Kualihkan pandaganku ke samping saat mendengar pak Timbo berbicara dengan nada yang tidak bersahabat. Tidak sampai sepersekian menit aku merasakan angin itu kembali berhembus kencang, dari arah depan aku melihat seekor anjing hitam yang menatap nyalang ke arah kami.

Pak Timbo mengeluarkan goloknya, memandang tidak suka pada anjing yang berada beberapa meter di depan kami. Anehnya, anjing itu tidak lari atau sekedar menggong saat pak Timbo mengacungkan golok itu ke arahnya. Anjing itu tetap diam pada posisinya dengan pandangan yang semakin tajam kearah kami.

"Parakang."

Mendengar pak Timbo menyebut kata parakang, membuat sekujur tubuhku meremang. Aku memandang anjing hitam itu dengan perasaan was-was, jantungkungku berdegub kencang, kerongkonganku terasa kering. Itukah bentuk lain dari manusia jadi-jadian itu? Berbentuk anjing dengan tinggi yang tidak rata, mata yang memandang nyalang dan satu lagi yang baru kuperhatikan, anjing hitam di hadapanku tidak memiliki ekor.

Anjing hitam itu berjalan ke arah kami, dan pak Timbo malah tertawa melihatnya.

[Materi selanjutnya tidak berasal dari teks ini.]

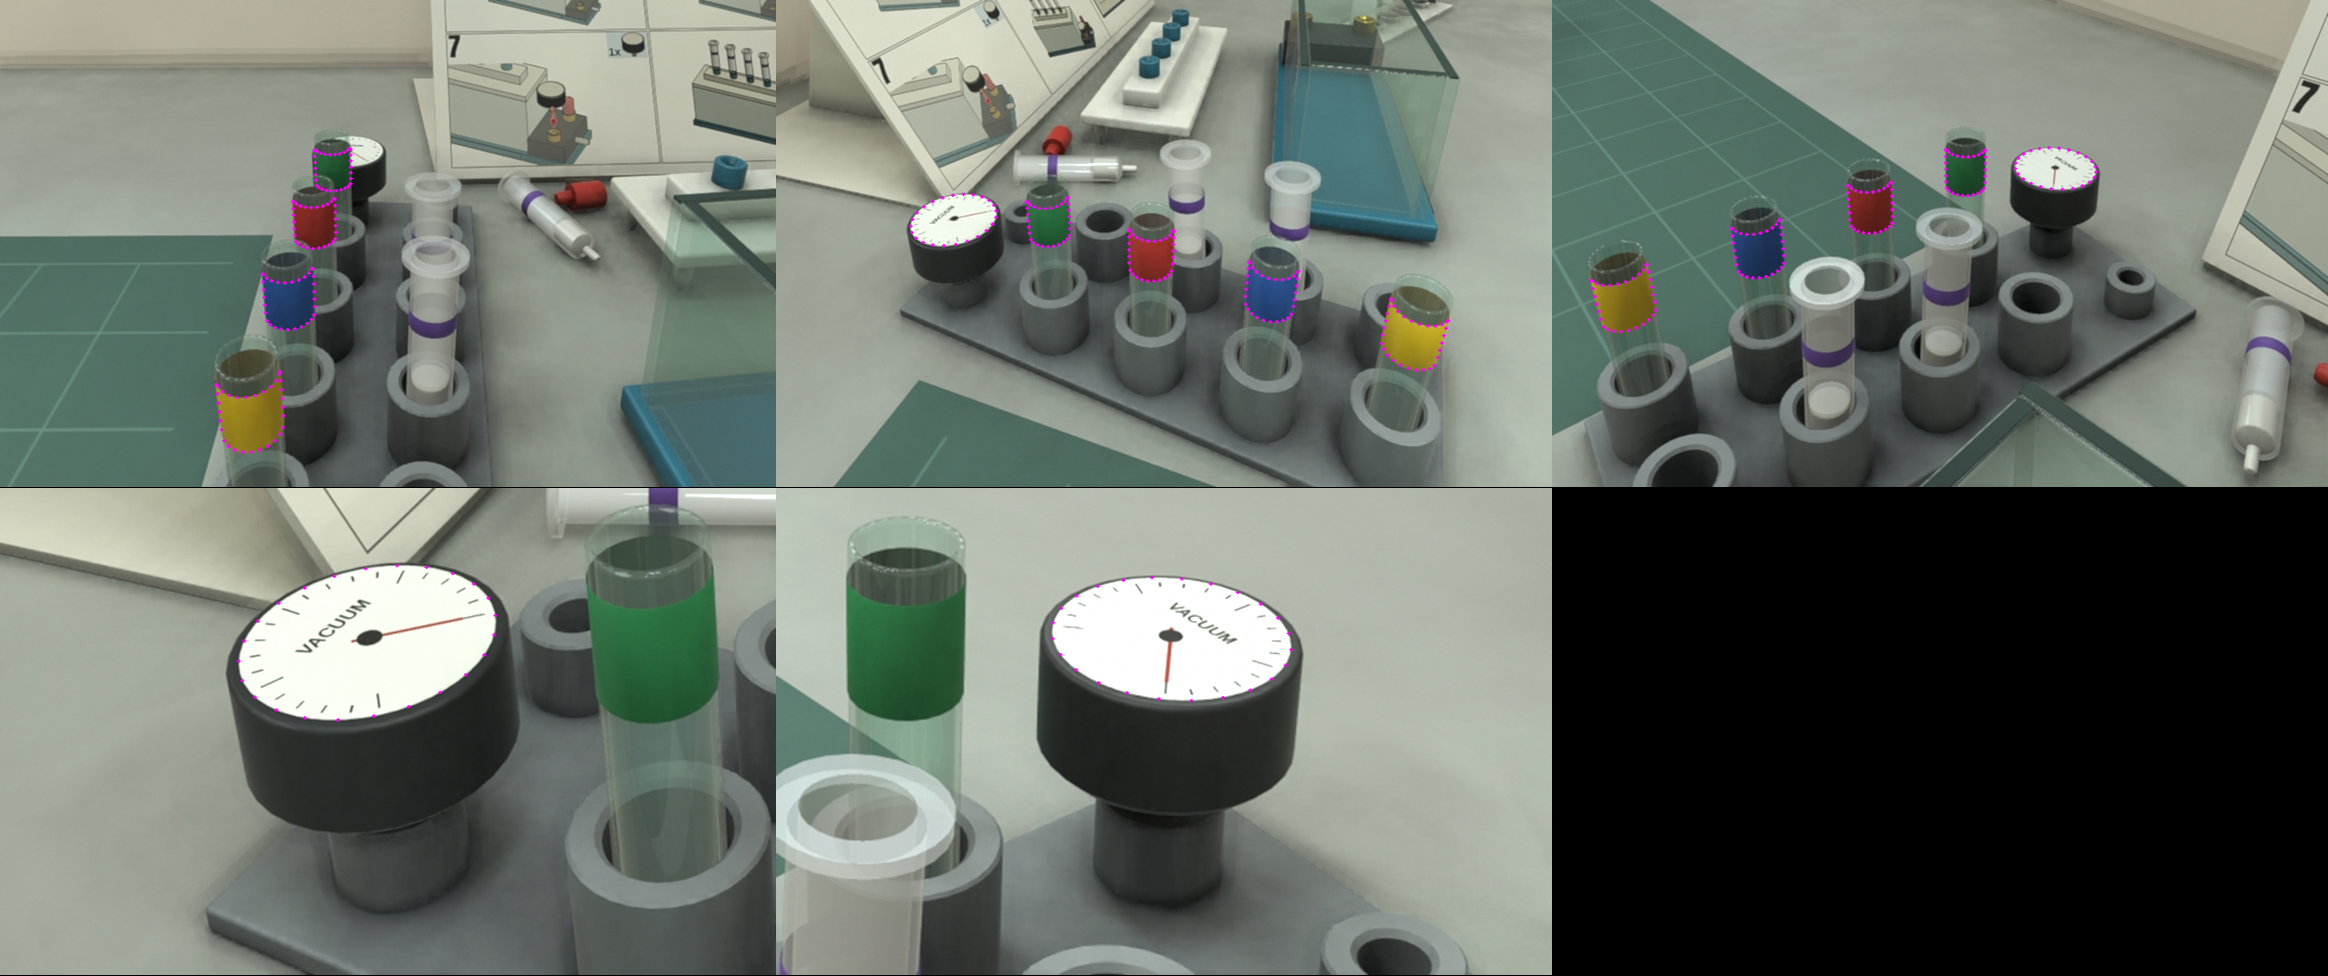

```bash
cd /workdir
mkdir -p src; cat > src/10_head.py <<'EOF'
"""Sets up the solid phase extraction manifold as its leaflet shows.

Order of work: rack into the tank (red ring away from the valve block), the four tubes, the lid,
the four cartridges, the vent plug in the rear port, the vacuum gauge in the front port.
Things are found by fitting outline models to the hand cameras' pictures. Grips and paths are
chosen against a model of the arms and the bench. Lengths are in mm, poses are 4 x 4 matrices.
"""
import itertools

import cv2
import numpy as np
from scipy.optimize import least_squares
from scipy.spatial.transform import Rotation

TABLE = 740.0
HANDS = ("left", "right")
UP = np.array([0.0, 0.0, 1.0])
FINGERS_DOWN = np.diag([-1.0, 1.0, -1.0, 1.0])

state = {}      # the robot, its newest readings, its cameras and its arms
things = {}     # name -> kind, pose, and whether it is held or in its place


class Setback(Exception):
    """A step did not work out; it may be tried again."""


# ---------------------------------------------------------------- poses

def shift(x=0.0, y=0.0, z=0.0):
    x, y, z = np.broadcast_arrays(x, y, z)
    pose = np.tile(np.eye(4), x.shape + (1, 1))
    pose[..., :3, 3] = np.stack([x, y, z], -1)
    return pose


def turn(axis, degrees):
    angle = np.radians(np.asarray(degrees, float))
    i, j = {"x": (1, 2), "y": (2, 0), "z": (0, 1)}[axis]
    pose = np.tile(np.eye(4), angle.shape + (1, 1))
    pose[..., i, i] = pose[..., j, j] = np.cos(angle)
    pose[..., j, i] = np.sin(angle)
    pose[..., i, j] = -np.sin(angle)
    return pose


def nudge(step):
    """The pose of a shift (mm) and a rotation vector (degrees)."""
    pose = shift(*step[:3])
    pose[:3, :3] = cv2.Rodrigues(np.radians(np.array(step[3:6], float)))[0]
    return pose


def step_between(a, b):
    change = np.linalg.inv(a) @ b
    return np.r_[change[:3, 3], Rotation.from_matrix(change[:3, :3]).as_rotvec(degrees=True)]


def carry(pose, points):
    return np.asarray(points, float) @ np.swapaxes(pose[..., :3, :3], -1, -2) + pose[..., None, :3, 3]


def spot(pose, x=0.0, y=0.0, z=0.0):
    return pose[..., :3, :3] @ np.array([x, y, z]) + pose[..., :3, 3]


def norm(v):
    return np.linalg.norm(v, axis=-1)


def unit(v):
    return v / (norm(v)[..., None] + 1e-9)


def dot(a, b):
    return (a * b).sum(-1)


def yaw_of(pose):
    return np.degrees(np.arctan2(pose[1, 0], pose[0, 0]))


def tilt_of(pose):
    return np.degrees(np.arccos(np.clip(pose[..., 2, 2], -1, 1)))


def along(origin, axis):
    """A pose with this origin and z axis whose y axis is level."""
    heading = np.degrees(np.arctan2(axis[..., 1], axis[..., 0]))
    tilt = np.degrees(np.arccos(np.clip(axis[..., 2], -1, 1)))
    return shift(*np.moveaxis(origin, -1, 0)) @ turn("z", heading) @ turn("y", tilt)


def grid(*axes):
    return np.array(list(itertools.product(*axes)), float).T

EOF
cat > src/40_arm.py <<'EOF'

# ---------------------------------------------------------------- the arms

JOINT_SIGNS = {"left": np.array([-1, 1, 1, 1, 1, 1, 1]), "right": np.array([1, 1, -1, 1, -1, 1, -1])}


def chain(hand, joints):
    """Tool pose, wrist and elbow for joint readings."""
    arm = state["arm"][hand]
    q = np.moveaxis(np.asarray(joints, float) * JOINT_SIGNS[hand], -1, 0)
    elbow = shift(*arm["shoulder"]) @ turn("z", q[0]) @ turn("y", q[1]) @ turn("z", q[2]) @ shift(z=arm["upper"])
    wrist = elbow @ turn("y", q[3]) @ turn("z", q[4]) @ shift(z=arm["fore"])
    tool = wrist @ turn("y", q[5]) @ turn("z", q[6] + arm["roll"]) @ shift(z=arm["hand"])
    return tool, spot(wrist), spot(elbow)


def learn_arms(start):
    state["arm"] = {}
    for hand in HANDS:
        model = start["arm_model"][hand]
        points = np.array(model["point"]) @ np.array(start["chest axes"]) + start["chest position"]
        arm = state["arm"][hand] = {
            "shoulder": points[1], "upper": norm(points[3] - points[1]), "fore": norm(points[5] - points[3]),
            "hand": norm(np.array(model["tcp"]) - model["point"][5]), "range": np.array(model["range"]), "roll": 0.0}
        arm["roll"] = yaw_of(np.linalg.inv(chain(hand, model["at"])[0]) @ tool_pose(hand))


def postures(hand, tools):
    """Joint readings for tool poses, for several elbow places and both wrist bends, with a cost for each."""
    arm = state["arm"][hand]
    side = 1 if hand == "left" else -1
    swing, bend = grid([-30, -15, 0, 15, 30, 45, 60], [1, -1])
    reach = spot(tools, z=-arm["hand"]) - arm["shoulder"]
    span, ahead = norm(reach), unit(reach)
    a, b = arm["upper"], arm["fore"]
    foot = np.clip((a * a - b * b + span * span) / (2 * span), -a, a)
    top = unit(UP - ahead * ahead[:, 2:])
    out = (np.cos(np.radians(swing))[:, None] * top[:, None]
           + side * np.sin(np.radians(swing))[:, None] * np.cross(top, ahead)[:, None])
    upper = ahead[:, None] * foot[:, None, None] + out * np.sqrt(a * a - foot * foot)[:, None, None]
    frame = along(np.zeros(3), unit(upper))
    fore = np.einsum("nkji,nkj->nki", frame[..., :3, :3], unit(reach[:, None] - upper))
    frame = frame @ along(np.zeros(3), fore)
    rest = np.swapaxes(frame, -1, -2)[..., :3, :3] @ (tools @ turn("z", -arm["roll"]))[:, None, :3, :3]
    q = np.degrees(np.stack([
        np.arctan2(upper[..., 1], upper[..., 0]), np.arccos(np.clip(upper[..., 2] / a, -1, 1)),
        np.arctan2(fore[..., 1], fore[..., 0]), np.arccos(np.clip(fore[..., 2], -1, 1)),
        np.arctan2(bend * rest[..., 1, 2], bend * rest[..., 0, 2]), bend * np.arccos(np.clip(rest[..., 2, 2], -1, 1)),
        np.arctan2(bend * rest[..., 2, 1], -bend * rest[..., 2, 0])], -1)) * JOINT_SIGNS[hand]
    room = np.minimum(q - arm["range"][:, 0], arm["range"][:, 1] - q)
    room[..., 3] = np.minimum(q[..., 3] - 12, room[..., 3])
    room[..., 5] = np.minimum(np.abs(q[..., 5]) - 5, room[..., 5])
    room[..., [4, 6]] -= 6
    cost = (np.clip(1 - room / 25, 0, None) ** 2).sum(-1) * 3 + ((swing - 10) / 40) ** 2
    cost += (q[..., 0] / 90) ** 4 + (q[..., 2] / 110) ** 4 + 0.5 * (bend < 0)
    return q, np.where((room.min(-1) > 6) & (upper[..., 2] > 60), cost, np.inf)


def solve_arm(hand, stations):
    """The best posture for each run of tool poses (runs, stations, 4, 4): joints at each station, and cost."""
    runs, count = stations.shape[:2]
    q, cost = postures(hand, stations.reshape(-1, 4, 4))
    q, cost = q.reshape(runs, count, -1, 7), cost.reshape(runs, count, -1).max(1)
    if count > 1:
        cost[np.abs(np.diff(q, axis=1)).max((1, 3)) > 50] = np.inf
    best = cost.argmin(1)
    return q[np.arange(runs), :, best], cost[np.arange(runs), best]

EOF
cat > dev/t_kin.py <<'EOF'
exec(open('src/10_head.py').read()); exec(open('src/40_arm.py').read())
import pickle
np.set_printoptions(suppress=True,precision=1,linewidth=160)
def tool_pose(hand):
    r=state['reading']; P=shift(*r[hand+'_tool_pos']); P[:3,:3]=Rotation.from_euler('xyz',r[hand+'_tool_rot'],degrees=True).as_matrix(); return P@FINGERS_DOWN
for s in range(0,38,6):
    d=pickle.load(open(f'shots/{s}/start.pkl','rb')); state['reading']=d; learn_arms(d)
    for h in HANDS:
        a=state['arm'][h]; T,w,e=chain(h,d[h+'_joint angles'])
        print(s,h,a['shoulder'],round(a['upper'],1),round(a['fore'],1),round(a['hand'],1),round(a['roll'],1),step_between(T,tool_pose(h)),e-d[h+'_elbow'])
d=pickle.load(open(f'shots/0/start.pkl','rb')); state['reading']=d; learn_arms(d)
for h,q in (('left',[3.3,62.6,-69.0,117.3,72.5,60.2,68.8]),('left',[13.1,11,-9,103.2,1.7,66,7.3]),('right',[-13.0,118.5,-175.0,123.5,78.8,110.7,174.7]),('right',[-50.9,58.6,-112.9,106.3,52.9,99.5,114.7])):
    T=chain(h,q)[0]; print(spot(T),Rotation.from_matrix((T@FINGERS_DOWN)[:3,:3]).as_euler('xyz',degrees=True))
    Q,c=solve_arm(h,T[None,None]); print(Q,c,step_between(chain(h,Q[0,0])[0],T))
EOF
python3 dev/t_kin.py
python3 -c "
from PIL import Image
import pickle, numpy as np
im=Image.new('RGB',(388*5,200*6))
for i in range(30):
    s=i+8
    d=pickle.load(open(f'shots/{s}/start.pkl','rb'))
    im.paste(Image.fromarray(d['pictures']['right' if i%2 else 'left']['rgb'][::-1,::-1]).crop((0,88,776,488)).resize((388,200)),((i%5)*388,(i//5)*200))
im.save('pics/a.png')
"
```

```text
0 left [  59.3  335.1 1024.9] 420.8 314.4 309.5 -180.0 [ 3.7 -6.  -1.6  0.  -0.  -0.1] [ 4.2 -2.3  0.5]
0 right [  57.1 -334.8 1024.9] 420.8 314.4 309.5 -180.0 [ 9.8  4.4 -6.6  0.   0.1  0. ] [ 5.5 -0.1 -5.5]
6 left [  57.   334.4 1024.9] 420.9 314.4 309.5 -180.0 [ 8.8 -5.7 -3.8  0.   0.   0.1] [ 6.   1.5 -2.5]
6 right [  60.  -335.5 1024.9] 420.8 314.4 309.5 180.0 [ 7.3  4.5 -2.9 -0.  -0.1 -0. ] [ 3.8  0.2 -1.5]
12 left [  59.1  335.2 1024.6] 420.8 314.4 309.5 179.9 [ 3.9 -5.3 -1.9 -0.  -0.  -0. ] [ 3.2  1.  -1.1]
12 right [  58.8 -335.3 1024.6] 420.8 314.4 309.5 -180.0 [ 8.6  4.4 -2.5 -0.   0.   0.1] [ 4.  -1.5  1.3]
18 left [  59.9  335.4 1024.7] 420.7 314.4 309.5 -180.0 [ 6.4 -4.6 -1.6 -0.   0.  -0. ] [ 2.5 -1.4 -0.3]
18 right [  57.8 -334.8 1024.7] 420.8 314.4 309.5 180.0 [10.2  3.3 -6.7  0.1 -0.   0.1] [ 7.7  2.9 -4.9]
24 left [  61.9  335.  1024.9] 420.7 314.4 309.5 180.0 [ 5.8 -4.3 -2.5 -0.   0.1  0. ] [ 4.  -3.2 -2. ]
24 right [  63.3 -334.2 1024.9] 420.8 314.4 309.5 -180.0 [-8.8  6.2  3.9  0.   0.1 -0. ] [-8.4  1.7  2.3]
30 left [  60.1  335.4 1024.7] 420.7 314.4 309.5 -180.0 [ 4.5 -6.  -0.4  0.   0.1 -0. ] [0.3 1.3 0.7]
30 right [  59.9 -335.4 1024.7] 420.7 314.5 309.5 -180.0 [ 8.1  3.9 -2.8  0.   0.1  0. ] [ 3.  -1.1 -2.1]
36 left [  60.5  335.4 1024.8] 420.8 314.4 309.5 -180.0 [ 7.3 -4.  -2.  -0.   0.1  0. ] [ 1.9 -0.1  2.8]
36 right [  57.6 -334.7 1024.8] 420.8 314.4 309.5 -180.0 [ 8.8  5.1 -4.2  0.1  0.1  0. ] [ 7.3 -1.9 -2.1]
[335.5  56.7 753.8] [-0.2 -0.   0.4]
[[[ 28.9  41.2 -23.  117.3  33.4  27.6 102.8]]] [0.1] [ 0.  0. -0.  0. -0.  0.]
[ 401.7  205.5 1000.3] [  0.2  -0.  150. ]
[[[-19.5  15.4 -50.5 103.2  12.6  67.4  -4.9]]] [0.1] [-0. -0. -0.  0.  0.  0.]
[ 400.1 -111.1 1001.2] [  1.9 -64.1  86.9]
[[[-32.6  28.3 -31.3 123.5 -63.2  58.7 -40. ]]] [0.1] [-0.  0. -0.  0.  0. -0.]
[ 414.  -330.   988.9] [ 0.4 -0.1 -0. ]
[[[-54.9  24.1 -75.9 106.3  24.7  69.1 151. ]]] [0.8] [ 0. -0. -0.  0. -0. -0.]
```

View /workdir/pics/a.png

"Barani tokko compa." (Berani juga kamu menampakkan diri)

Setelah pak Timbo mengatakan itu, anjing itu tidak berjalan lagi, tapi berlari ke arah kami dan aku hanya bisa diam melihatnya. Sepertinya refleks tubuhku bermasalah, seharusnya aku juga berlari bukan malah diam melihat anjing hitam itu semakin dekat.

"Pak." Cicitku.

Pak Timbo memandangku. "Arrako akare-karena rolo?" tanyanya padaku. (Kamu ingin bermain-main dulu?)